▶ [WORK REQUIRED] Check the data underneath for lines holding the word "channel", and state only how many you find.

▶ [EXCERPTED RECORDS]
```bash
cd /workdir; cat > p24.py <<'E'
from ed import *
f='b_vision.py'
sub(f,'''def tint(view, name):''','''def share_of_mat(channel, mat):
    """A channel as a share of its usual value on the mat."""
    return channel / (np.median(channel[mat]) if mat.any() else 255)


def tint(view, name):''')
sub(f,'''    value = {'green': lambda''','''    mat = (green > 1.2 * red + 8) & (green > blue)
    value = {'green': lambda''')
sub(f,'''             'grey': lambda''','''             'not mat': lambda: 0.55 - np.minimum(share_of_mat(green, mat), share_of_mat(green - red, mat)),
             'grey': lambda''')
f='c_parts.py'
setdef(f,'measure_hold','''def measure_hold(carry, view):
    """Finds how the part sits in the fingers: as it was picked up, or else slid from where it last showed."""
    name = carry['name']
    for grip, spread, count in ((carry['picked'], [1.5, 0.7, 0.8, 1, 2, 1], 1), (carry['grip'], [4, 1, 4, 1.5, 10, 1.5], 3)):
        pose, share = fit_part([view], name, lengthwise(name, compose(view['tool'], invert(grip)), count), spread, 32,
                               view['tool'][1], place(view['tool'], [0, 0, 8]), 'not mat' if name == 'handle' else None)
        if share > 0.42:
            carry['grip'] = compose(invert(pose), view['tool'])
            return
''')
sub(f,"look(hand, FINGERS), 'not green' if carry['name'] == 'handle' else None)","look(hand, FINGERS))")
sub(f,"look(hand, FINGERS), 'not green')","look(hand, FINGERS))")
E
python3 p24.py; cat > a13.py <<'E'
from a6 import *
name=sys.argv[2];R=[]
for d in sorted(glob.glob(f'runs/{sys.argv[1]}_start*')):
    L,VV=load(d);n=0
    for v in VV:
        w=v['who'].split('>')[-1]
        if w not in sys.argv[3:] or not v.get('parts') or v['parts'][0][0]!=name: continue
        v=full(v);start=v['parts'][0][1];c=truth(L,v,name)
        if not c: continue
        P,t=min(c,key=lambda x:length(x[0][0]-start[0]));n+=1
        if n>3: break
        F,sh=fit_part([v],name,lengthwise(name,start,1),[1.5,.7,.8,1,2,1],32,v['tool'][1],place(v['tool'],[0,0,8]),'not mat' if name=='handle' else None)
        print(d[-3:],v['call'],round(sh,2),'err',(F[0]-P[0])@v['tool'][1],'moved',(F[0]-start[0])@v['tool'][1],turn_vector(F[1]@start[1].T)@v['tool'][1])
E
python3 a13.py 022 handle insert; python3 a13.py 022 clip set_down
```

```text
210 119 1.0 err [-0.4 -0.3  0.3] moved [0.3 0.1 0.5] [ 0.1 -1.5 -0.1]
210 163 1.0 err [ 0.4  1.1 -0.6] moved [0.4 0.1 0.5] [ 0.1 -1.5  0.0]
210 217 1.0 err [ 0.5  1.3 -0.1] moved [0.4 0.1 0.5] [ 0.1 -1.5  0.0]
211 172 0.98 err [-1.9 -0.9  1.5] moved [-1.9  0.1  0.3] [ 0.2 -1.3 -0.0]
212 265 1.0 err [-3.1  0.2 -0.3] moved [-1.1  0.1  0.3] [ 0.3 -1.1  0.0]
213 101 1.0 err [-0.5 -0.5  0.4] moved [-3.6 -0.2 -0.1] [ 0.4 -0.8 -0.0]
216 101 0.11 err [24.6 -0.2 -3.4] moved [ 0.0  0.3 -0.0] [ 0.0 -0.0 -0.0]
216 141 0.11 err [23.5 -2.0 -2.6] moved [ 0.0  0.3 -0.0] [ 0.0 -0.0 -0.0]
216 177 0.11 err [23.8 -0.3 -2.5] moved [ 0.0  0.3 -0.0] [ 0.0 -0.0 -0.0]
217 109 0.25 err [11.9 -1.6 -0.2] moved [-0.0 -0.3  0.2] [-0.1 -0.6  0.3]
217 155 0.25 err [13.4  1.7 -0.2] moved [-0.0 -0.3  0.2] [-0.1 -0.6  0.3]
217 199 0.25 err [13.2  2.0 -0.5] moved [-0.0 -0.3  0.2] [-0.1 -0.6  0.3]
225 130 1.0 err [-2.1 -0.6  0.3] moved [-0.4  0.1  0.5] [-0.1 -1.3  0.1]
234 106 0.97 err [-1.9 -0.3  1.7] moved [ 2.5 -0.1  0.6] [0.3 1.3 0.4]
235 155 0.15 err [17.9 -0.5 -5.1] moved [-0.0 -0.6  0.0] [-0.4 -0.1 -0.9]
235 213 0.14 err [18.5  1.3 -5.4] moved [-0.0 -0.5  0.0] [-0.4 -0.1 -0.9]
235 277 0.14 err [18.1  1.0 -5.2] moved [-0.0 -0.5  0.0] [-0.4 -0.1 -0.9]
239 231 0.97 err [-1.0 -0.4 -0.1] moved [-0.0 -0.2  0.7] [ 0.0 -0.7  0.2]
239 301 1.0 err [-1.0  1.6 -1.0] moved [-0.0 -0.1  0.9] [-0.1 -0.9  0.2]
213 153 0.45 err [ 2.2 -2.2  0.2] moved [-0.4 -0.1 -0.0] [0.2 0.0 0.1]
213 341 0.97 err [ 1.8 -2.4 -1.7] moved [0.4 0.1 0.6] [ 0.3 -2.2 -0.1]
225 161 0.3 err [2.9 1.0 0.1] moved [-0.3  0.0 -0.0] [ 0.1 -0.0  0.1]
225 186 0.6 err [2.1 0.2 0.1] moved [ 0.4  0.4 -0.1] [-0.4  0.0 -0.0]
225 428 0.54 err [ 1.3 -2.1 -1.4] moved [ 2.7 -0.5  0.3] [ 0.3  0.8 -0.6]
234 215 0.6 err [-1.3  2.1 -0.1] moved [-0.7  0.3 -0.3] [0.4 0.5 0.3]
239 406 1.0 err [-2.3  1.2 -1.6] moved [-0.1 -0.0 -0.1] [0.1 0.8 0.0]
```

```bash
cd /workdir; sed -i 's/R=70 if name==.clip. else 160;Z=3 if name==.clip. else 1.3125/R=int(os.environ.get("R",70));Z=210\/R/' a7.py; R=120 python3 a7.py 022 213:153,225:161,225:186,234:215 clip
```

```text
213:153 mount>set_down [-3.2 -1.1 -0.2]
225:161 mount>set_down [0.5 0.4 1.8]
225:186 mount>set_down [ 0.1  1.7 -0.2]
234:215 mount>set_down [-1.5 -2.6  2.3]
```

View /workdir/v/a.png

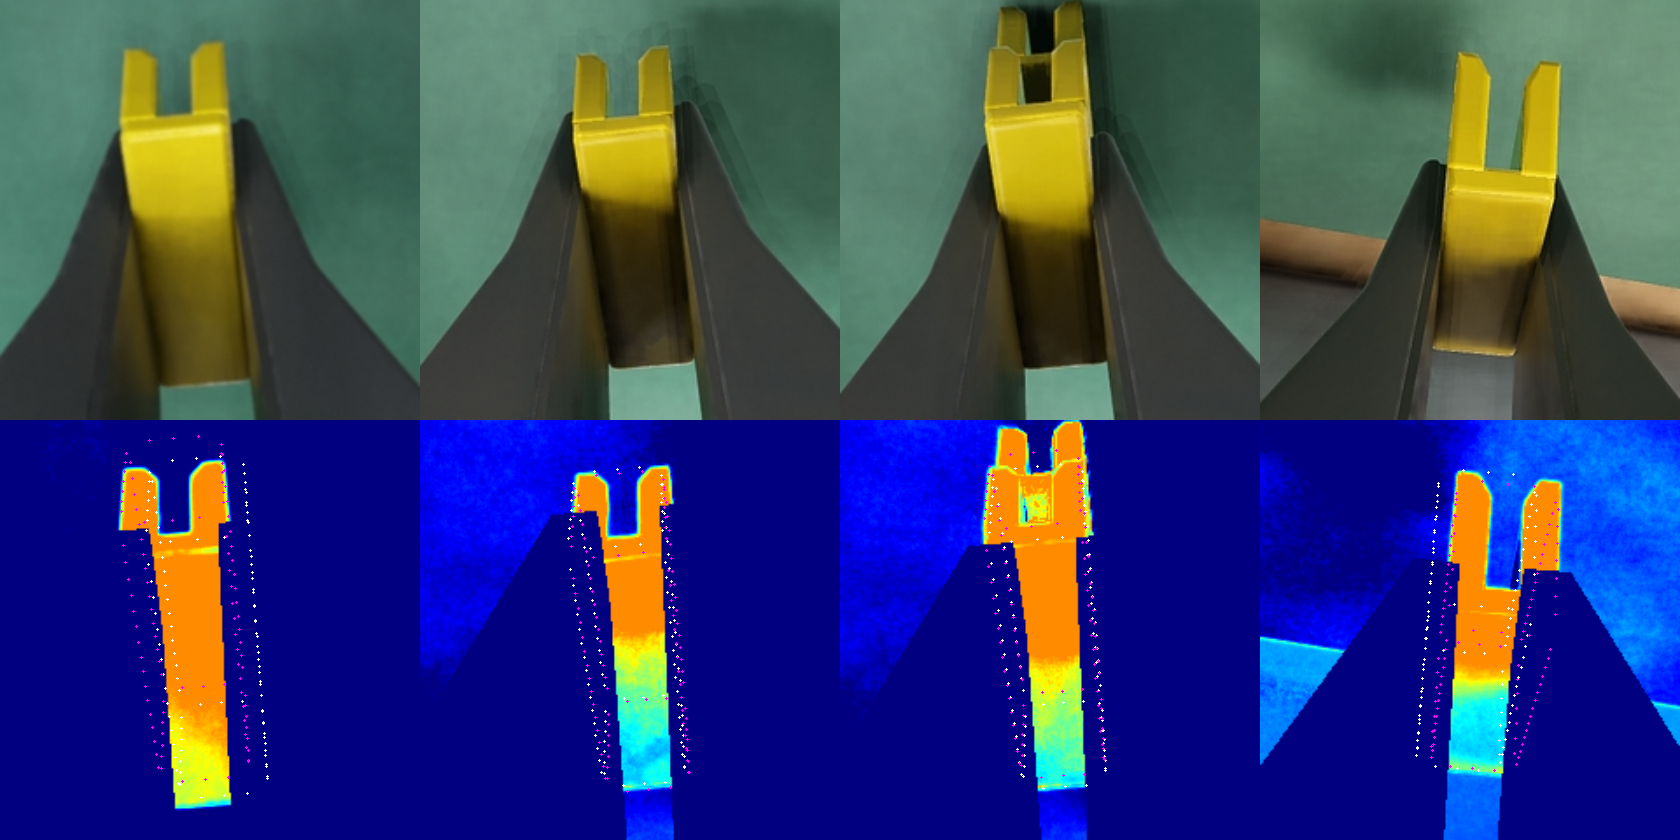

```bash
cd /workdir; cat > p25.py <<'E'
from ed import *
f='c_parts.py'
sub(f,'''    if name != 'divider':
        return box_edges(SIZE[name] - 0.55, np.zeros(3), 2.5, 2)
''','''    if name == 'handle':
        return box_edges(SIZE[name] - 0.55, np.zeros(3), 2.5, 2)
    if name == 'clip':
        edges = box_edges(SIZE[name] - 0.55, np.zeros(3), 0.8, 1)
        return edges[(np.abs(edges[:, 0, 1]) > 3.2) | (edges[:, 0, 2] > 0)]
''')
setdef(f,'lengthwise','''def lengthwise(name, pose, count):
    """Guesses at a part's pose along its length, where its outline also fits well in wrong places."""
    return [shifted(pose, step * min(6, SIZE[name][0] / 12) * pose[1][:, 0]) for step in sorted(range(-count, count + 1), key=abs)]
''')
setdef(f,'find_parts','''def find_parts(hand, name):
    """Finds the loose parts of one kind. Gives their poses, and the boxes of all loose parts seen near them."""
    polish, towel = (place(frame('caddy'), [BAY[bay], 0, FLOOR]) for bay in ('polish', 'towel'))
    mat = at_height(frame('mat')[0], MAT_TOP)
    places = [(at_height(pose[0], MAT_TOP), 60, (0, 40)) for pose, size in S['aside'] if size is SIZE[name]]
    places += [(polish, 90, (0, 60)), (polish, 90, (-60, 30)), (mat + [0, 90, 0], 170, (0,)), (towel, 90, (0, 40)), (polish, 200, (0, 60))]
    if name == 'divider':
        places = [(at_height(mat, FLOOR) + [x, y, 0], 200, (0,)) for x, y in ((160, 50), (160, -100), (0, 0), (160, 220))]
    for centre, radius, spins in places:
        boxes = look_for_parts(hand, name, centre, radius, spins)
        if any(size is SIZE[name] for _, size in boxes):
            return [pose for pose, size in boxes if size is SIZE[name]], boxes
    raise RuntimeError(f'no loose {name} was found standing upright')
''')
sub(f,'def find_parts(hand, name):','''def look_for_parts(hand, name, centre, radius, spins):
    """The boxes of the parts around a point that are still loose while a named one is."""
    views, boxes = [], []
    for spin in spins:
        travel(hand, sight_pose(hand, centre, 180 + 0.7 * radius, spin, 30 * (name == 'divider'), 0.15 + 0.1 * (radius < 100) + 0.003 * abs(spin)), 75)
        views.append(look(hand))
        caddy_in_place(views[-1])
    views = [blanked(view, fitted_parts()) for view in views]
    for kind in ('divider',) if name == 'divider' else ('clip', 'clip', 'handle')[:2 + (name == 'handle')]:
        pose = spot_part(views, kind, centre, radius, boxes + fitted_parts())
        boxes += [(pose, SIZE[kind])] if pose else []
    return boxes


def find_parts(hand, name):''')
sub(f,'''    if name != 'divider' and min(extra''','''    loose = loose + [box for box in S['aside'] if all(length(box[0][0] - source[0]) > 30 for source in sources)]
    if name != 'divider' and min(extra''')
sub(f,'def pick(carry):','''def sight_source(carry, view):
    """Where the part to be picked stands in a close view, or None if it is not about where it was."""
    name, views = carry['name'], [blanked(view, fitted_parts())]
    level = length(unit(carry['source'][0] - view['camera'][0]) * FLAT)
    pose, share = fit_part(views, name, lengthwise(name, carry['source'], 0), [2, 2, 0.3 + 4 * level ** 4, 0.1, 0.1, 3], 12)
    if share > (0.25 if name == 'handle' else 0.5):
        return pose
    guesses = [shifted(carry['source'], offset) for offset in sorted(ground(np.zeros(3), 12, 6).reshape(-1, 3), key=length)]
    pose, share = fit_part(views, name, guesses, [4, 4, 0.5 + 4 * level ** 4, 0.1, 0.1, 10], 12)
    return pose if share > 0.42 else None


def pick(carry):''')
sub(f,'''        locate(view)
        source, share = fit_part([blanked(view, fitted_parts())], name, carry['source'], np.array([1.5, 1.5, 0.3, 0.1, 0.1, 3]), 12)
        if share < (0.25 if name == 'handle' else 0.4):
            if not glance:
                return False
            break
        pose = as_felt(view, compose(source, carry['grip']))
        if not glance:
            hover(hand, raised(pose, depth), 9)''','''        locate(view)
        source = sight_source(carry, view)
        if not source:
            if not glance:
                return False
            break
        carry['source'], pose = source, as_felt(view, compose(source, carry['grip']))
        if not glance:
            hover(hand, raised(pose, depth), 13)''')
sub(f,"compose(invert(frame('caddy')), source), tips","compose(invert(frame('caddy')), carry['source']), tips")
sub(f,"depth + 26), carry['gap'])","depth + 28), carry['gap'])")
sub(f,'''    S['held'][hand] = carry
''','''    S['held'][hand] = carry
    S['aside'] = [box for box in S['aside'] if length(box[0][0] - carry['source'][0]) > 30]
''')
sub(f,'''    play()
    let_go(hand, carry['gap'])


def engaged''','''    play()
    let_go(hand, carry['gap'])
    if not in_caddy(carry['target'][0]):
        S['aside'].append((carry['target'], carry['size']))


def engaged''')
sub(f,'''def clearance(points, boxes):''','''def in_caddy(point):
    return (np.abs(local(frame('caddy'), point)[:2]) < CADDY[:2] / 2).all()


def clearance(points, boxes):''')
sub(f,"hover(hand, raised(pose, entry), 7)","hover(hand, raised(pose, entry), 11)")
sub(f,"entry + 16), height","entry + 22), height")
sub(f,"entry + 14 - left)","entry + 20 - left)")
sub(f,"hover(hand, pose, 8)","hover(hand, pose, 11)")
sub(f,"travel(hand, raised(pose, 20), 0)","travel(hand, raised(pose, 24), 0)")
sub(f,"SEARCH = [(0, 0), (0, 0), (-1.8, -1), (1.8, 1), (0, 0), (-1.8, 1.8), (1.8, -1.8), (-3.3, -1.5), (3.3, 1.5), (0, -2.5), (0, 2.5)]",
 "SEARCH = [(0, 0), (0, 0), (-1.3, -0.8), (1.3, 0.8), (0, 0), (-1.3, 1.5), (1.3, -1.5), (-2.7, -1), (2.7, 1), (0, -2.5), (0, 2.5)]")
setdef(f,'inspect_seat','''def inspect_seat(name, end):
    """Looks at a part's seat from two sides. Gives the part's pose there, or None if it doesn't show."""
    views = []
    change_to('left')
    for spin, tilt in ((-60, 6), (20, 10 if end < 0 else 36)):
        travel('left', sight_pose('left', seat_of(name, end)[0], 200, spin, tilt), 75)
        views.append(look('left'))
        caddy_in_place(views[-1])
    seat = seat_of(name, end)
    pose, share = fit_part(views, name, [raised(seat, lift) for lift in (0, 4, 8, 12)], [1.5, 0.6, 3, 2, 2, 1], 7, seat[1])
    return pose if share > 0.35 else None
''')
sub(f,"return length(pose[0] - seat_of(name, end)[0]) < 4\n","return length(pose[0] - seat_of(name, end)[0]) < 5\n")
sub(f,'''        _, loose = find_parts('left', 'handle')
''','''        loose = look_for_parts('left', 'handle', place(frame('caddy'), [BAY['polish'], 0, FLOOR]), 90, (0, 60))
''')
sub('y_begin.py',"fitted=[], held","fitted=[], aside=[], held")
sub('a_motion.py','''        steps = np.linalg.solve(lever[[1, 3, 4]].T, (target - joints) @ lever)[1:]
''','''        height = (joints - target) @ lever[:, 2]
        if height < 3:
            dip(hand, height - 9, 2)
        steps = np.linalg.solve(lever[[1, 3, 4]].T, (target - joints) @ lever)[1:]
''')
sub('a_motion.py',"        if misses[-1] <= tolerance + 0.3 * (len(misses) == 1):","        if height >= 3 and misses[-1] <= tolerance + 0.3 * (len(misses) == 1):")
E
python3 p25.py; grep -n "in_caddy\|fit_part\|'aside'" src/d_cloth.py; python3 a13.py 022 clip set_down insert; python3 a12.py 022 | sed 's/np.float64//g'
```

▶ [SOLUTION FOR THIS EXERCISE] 3